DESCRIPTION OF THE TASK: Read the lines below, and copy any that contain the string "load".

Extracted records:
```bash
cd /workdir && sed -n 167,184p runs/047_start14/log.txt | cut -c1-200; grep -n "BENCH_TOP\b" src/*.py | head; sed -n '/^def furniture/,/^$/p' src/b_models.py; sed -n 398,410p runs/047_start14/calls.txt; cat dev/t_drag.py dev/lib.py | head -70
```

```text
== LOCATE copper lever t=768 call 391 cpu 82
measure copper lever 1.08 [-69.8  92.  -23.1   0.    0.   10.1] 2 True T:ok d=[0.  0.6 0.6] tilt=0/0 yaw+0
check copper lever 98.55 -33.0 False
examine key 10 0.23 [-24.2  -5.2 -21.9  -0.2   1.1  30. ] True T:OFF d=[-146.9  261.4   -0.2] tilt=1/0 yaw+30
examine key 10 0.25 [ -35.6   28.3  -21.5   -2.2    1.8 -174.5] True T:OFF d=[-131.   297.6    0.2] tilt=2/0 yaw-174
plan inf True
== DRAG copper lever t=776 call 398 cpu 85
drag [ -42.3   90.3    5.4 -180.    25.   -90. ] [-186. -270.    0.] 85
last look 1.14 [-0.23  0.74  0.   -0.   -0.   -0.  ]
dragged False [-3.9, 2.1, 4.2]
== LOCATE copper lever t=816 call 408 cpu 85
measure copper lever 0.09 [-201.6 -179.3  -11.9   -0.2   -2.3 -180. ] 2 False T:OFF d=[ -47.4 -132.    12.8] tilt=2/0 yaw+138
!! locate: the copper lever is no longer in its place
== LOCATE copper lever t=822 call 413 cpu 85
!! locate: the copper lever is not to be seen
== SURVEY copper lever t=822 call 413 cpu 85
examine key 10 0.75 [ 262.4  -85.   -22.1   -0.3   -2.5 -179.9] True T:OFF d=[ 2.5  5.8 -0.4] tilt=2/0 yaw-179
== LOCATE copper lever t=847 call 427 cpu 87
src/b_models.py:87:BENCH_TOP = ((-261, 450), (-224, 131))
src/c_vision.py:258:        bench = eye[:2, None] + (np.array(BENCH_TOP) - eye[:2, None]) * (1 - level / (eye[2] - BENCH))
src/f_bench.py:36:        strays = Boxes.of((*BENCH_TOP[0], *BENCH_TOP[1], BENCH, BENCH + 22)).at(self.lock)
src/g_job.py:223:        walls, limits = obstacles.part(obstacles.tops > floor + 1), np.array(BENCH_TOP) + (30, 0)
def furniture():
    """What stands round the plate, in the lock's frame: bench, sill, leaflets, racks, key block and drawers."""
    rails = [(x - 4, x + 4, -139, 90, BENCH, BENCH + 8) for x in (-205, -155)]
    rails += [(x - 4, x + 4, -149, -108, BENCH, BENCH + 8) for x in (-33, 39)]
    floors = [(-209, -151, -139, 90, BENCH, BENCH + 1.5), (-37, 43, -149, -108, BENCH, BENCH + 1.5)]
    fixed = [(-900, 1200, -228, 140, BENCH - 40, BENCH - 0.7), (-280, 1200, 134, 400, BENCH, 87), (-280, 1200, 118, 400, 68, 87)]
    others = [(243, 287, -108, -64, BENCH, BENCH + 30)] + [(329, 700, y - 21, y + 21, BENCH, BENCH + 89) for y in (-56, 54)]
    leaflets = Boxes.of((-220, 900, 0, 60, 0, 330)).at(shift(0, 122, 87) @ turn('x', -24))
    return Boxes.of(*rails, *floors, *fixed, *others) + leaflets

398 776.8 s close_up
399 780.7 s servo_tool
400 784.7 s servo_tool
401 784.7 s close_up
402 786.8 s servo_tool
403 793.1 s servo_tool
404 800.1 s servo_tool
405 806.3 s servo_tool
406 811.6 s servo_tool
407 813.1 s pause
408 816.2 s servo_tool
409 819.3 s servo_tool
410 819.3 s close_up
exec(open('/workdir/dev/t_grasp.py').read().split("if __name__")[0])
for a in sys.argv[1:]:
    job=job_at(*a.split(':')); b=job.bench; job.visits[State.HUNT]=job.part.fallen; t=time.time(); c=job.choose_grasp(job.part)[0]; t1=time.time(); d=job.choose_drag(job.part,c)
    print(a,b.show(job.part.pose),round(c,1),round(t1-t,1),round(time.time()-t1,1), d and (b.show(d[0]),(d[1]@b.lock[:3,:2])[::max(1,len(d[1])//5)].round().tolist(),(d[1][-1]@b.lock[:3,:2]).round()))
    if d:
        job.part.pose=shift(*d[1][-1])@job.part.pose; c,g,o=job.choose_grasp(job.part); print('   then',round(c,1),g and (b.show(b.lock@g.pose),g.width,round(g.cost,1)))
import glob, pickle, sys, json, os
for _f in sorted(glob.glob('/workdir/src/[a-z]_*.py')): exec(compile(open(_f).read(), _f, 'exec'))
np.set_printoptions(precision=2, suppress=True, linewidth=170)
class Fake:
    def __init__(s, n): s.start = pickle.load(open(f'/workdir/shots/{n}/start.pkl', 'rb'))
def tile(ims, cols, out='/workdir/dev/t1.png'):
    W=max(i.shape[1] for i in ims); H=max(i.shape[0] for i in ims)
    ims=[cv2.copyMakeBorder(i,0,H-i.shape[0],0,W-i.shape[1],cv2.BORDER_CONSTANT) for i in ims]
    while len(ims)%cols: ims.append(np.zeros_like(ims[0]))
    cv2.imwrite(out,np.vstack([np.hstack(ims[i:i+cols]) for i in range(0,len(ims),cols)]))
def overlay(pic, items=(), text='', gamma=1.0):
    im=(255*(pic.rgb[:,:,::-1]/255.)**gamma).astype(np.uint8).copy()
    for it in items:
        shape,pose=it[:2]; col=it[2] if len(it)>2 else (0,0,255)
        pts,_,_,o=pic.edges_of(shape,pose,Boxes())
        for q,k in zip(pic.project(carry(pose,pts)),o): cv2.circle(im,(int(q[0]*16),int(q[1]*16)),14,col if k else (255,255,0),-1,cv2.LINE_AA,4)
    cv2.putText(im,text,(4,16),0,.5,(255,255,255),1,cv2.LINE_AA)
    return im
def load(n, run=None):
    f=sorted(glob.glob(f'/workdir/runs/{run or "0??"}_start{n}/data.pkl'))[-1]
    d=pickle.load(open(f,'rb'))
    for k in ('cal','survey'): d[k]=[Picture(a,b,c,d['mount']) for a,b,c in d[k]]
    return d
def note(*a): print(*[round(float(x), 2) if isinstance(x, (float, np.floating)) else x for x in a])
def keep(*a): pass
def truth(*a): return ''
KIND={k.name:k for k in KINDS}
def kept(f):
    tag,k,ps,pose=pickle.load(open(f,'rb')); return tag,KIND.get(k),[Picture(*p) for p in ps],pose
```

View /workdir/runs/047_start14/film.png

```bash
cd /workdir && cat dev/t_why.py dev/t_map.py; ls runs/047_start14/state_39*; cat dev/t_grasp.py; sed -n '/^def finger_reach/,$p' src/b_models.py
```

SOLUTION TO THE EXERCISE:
    def __init__(s, n): s.start = pickle.load(open(f'/workdir/shots/{n}/start.pkl', 'rb'))
def load(n, run=None):
    d=pickle.load(open(f,'rb'))
    tag,k,ps,pose=pickle.load(open(f,'rb')); return tag,KIND.get(k),[Picture(*p) for p in ps],pose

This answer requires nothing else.